Remote Access
Expose the TokenTelemetry dashboard to other devices — tailnet, LAN, or SSH tunnel — with token-based authentication.
TokenTelemetry is local-first and binds to 127.0.0.1 by default. Remote access is opt-in and token-gated. Loopback requests (your browser on the same machine) are always exempt from the token requirement — the default local experience is unchanged.
The token is the security boundary, not CORS. CORS only restrains browsers; it doesn't stop direct HTTP clients (curl, scripts, other machines). Always use the token on any non-loopback bind. Only use --insecure-no-auth on a fully trusted private network.
Direct access (tailnet, LAN, or VPS with open ports)

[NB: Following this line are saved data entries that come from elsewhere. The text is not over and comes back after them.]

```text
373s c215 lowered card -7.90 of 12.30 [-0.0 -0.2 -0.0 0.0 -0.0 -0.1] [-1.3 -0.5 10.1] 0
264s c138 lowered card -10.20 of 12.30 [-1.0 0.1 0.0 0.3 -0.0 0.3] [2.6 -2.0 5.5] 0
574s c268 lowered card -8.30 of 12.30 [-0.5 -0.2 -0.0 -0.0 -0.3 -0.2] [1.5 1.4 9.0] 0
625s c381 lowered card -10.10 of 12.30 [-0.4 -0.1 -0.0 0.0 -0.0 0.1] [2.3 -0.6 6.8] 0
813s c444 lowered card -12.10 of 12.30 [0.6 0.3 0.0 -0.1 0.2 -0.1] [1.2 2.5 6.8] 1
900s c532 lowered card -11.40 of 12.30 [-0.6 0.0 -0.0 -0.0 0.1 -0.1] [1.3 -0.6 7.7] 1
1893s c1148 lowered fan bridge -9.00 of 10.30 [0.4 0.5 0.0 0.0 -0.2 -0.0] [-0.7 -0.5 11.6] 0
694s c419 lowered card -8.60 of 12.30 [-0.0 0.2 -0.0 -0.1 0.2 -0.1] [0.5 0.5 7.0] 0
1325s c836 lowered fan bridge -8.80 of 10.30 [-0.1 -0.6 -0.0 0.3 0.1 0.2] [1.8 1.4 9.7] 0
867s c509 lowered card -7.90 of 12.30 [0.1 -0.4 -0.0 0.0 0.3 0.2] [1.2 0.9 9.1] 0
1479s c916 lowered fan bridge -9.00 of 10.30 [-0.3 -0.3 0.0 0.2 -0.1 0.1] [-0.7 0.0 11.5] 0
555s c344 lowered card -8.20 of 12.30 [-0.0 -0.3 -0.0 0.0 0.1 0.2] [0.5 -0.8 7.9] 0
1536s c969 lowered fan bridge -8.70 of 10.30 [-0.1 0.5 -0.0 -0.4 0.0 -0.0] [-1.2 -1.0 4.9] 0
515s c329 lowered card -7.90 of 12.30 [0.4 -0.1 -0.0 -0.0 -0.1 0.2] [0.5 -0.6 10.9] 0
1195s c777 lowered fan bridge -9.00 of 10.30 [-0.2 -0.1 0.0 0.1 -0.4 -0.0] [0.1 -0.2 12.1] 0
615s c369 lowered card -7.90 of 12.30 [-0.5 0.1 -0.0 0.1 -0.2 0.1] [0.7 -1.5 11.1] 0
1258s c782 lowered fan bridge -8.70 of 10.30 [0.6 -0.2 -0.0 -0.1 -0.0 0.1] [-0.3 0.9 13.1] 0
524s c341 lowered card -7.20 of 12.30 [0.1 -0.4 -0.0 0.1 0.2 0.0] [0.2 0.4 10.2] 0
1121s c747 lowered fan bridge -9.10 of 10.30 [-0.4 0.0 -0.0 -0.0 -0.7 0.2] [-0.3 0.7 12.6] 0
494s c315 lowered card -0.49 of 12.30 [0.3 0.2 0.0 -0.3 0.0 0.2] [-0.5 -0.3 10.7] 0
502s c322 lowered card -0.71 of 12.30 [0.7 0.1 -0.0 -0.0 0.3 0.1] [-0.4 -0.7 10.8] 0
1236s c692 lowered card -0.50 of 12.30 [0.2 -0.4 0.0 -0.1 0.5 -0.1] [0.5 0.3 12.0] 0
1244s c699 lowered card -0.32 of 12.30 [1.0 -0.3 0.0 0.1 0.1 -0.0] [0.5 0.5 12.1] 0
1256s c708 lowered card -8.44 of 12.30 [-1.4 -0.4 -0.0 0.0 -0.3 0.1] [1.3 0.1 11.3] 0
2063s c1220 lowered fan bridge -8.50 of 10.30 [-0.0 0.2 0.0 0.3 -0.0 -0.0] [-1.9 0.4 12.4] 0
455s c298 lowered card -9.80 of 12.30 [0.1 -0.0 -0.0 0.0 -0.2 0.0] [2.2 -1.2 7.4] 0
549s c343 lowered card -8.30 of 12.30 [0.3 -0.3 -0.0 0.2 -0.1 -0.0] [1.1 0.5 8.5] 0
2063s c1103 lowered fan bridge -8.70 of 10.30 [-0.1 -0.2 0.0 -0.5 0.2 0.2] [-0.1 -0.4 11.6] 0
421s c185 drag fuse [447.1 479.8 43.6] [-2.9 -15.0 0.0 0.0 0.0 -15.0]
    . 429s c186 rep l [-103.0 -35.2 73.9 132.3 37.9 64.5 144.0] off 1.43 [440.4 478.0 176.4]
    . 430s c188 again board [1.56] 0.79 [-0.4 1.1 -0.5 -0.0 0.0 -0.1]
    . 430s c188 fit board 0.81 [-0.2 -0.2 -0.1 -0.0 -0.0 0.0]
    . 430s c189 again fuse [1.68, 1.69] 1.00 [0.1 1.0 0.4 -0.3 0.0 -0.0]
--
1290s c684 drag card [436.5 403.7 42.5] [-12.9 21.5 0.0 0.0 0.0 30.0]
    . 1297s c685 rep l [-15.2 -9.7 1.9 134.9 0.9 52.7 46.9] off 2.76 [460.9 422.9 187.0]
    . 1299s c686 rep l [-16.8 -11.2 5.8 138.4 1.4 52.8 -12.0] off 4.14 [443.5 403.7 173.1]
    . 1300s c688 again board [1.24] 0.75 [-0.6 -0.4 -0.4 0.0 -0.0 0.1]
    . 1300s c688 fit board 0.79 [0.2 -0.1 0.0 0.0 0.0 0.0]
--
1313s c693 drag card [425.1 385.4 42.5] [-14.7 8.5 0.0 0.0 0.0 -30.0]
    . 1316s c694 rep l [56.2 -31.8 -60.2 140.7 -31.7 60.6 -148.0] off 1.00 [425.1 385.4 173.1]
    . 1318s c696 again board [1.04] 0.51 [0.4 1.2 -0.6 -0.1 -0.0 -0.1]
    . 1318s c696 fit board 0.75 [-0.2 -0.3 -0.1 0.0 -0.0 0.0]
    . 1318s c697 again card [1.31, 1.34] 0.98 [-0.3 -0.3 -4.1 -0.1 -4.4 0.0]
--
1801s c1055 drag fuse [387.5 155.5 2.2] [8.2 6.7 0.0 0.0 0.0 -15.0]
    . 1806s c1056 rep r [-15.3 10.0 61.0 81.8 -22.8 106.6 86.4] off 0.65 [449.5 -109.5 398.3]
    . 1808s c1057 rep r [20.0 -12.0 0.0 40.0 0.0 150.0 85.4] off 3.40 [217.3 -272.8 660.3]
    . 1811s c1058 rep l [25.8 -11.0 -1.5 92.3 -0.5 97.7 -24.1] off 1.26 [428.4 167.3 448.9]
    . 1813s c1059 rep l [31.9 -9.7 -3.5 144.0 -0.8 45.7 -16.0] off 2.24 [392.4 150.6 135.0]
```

Use this pattern when you can reach the machine directly:
./start.sh \
--host 0.0.0.0 \
--allowed-origins your-laptop.tailnet.ts.net,192.168.1.42 \
--port 3000 \
--api-port 8000What happens
--host 0.0.0.0makes the backend listen on all interfaces (or use a specific IP like--host 192.168.1.10).--allowed-originssets the CORS allowlist for the backend and Next.js dev-server origins. Pass a comma-separated list of hostnames or IPs that will load the dashboard.- Because
--hostis non-loopback, a random access token is auto-generated and printed once in the terminal:────────────────────────────────────────────────────────── Remote access is ON. Other devices must enter this token: abc123xyz... Or skip the typing — open this link (or scan its QR from the dashboard's "Connect a device" panel) on the other device: http://192.168.1.10:3000/?token=abc123xyz... The token is shown once — re-run to rotate it. ────────────────────────────────────────────────────────── - The dashboard shows a "Connect a device" panel with a QR code. Scan it on a phone or tablet to open the dashboard without typing the token.
Using the token
Remote clients can authenticate in two ways:
- Authorization header:
Authorization: Bearer <token>(for API clients) - URL parameter:
?token=<token>(for the initial browser load and for image/artifact links)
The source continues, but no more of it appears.